`Social Studies' pursues several artistic goals -- and succeeds. `Educational films' are kidded, but they also fit neatly into this celebration of human diversity
``Social Studies,'' a new film by Adam Zucker, is livelier than its grammar-schoolish title indicates. Using the whole world as its setting, it takes the theory and practice of ``educational film'' and runs them through a cinematic wringer -- squeezing out their pretensions, questioning their assumptions, poking fun at their limitations.
Zucker has more than satire on his mind, though. In addition to shooting down a simplistic film genre, he aims to celebrate the geographic and cultural diversity of the real world. ``Social Studies'' can thus be enjoyed as a parody, an act of movie criticism, and a sort of ultimate ``Nova'' episode, all at the same time.
The movie grew from two experiences Zucker had a few years ago: visiting Europe for the first time, and taking a job in an educational film library. The trip abroad gave him a new perspective on art and shook up his ideas on culture in general. By contrast, his new job put him in touch with a kind of well-meaning but often clumsy cinema that struck him as visually stilted and -- more important -- verbally biased in favor of parochial and self-serving viewpoints.
Fascinated with the gap between non-American cultures and their feeble reflection in so many 16-mm films, Zucker started collecting educational movies. He also traveled a lot, filming images and recording sounds that either contradicted or ``rhymed'' with material in his files.

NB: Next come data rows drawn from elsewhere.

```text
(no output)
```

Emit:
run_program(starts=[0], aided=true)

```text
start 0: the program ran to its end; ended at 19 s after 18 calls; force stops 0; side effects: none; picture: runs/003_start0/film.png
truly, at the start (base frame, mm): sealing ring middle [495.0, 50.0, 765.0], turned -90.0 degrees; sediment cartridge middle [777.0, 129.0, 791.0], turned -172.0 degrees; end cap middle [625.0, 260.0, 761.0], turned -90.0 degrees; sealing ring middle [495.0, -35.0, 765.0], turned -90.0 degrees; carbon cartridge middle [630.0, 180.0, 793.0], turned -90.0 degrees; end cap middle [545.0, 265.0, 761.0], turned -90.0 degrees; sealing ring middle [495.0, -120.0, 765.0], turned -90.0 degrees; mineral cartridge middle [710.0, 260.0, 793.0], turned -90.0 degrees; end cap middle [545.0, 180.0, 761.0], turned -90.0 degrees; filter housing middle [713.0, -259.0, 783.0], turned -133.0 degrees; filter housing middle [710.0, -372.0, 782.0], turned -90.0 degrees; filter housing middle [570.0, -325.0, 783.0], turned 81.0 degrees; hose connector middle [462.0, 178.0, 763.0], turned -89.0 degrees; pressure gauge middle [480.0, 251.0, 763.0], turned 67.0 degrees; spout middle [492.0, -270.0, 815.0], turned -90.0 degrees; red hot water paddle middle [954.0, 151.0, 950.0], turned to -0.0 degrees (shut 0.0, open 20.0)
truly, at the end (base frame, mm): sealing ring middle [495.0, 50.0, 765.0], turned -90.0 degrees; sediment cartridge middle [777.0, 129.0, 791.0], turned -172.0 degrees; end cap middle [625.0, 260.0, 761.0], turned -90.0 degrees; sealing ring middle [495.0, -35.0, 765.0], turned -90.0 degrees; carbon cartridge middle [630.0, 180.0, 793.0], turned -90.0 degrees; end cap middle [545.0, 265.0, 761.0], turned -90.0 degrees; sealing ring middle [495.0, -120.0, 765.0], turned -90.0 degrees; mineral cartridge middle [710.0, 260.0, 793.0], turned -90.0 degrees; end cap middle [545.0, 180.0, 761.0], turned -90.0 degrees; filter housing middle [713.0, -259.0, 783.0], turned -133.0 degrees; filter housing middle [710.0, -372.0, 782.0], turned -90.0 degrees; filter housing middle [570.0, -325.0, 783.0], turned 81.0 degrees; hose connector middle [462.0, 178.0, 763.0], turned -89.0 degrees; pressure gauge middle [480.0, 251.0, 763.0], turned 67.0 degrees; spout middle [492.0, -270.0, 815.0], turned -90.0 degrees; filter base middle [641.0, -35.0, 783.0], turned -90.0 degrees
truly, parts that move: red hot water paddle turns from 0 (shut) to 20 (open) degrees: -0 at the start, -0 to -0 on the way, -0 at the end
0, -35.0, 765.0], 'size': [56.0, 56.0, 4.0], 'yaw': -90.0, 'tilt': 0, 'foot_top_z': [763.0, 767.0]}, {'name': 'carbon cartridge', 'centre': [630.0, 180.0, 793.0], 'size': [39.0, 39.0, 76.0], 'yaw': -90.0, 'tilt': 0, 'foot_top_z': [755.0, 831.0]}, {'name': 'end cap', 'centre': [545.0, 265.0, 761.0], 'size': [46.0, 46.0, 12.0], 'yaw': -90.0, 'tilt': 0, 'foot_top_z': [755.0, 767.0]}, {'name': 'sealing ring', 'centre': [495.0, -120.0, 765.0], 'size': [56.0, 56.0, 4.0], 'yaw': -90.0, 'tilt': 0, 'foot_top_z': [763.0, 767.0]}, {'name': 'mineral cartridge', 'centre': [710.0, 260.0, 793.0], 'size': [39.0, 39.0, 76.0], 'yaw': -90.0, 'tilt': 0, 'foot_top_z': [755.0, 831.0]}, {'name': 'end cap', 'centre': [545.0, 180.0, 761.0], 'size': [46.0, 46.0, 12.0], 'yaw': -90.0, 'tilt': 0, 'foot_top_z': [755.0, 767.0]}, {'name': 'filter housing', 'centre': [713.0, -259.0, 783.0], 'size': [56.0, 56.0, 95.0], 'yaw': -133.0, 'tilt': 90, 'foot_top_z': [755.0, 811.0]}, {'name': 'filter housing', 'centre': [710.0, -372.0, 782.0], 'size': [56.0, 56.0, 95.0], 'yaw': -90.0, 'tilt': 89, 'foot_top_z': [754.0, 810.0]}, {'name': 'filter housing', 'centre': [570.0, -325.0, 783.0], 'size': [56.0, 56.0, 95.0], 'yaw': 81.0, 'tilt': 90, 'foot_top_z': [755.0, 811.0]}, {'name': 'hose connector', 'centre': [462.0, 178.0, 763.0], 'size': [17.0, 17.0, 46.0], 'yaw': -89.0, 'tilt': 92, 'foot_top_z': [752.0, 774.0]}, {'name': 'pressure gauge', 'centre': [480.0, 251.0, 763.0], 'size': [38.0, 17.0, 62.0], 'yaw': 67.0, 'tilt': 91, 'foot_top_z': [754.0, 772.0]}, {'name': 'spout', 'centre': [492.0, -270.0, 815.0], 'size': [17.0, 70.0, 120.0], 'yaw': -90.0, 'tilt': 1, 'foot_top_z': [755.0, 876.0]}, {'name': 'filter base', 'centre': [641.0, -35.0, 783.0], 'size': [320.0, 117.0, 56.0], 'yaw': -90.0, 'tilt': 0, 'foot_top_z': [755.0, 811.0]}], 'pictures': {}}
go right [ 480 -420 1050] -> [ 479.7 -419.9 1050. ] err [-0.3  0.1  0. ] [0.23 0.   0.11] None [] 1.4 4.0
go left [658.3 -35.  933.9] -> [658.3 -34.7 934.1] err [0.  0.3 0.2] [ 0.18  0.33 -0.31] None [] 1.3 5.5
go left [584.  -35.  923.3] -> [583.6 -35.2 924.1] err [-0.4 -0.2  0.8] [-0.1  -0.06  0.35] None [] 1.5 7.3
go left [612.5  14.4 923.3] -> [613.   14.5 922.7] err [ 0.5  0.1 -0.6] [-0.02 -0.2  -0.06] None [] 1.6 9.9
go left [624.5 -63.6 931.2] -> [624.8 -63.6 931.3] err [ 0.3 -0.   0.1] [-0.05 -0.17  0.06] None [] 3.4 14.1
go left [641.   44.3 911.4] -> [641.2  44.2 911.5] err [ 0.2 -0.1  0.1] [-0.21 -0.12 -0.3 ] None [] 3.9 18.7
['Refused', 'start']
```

Eventually he fashioned ``Social Studies'' from a combination of footage he shot himself (around 80 percent of the finished film) and ``found'' material. Most of the images are paired with unrelated sounds, often to comic effect, as when people of one land perform an ethnic dance to music of a widely differing culture. The result is a set of continually surprising contrasts -- not only between different peoples, but also between different cinematic styles (personal vs. institutional) and different ways of conveying information (visual vs. verbal).
Although it has plenty of ironies and even laughs, ``Social Studies'' is at heart a very serious essay. Indirectly but purposefully, Zucker addresses a series of issues that he spells out in notes to the film: relationships between ``exoticism'' and poverty, cultural diversity and Westernization, wanderlust -- the urge ``to observe and look out'' on our planet -- and rampant tourism, ``a world full of pointing cameras.'' On its deepest level, ``Social Studies'' even has a mournful current running through it, as Zucker measures his ``sense of searching'' against the realization that other cultures must always elude full understanding and participation.
Still, the movie strikes me as more celebration than cerebration, despite its complexities and subtexts. This is because Zucker's enthusiasm for film -- aided by a vigorous shooting and editing style -- leads him to unify his cultural observations into an aesthetic whole, if not a sociological one. The worlds of people and of cinema may be dizzying in their diversity, as he suggests, but art has the power to lend them at least a semblance of order. By providing that semblance, Zucker has given us a ``one-world collage'' that's as universal as it is provocative.
Although an offbeat work like ``Social Studies'' isn't likely to show up at your neighborhood movie palace, it has been shown -- since its premi`ere last May at the Collective for Living Cinema in New York -- in a number of places, including the Boston Film and Video Foundation, the Los Angeles Film Forum, Pacific Film Archives in Berkeley, Calif., and P.S.1 in New York. Its most recent screening, also in New York, took place last night at the Museum of Modern Art as part of the ongoing Cineprobe series.